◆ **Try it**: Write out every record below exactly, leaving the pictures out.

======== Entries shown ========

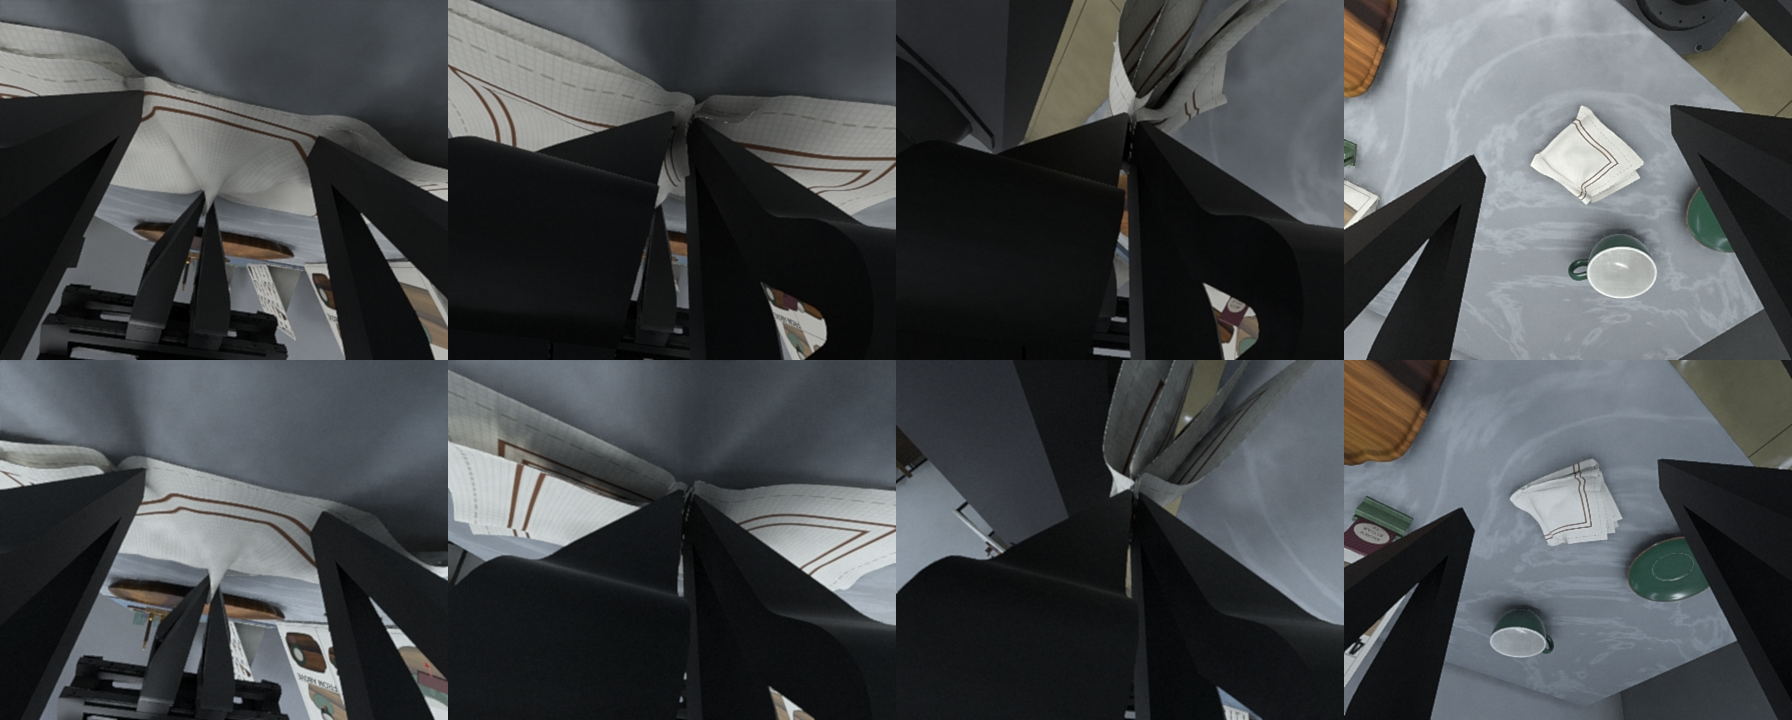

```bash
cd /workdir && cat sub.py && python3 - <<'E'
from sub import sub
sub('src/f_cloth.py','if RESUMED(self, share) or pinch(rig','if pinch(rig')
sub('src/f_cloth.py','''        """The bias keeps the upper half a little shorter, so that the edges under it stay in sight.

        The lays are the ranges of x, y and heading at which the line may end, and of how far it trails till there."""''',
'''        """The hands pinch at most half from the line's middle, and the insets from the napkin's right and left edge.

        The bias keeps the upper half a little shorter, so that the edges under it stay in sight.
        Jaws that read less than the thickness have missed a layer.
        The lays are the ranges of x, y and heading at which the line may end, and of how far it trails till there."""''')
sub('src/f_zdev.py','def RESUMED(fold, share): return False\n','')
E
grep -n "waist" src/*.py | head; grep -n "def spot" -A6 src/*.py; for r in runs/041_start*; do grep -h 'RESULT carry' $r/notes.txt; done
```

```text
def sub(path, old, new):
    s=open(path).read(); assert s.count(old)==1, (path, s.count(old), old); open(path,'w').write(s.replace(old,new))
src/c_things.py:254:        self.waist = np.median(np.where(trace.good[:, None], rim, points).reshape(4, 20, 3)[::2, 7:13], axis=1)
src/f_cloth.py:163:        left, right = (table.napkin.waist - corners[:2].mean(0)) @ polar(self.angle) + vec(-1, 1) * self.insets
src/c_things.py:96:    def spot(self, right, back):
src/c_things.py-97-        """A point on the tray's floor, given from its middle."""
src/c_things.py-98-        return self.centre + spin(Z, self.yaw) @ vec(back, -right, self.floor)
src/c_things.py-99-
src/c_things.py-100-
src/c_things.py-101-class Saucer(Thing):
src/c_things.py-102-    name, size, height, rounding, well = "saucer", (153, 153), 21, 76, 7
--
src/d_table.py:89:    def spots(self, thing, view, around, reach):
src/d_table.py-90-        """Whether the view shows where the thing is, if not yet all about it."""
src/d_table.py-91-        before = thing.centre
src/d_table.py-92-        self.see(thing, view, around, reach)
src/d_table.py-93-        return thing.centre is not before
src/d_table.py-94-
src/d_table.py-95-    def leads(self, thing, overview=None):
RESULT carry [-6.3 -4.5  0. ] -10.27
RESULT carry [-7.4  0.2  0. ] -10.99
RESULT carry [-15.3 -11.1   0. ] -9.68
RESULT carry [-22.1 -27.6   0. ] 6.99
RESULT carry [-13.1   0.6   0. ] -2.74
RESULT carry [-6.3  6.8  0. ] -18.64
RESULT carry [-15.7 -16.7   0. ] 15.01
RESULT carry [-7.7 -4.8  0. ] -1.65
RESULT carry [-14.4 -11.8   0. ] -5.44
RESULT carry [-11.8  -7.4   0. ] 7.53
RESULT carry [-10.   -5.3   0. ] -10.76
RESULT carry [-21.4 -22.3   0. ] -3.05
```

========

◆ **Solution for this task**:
```bash
cd /workdir && cat sub.py && python3 - <<'E'
from sub import sub
sub('src/f_cloth.py','if RESUMED(self, share) or pinch(rig','if pinch(rig')
sub('src/f_cloth.py','''        """The bias keeps the upper half a little shorter, so that the edges under it stay in sight.

        The lays are the ranges of x, y and heading at which the line may end, and of how far it trails till there."""''',
'''        """The hands pinch at most half from the line's middle, and the insets from the napkin's right and left edge.

        The bias keeps the upper half a little shorter, so that the edges under it stay in sight.
        Jaws that read less than the thickness have missed a layer.
        The lays are the ranges of x, y and heading at which the line may end, and of how far it trails till there."""''')
sub('src/f_zdev.py','def RESUMED(fold, share): return False\n','')
E
grep -n "waist" src/*.py | head; grep -n "def spot" -A6 src/*.py; for r in runs/041_start*; do grep -h 'RESULT carry' $r/notes.txt; done
```

```text
def sub(path, old, new):
    s=open(path).read(); assert s.count(old)==1, (path, s.count(old), old); open(path,'w').write(s.replace(old,new))
src/c_things.py:254:        self.waist = np.median(np.where(trace.good[:, None], rim, points).reshape(4, 20, 3)[::2, 7:13], axis=1)
src/f_cloth.py:163:        left, right = (table.napkin.waist - corners[:2].mean(0)) @ polar(self.angle) + vec(-1, 1) * self.insets
src/c_things.py:96:    def spot(self, right, back):
src/c_things.py-97-        """A point on the tray's floor, given from its middle."""
src/c_things.py-98-        return self.centre + spin(Z, self.yaw) @ vec(back, -right, self.floor)
src/c_things.py-99-
src/c_things.py-100-
src/c_things.py-101-class Saucer(Thing):
src/c_things.py-102-    name, size, height, rounding, well = "saucer", (153, 153), 21, 76, 7
--
src/d_table.py:89:    def spots(self, thing, view, around, reach):
src/d_table.py-90-        """Whether the view shows where the thing is, if not yet all about it."""
src/d_table.py-91-        before = thing.centre
src/d_table.py-92-        self.see(thing, view, around, reach)
src/d_table.py-93-        return thing.centre is not before
src/d_table.py-94-
src/d_table.py-95-    def leads(self, thing, overview=None):
RESULT carry [-6.3 -4.5  0. ] -10.27
RESULT carry [-7.4  0.2  0. ] -10.99
RESULT carry [-15.3 -11.1   0. ] -9.68
RESULT carry [-22.1 -27.6   0. ] 6.99
RESULT carry [-13.1   0.6   0. ] -2.74
RESULT carry [-6.3  6.8  0. ] -18.64
RESULT carry [-15.7 -16.7   0. ] 15.01
RESULT carry [-7.7 -4.8  0. ] -1.65
RESULT carry [-14.4 -11.8   0. ] -5.44
RESULT carry [-11.8  -7.4   0. ] 7.53
RESULT carry [-10.   -5.3   0. ] -10.76
RESULT carry [-21.4 -22.3   0. ] -3.05
```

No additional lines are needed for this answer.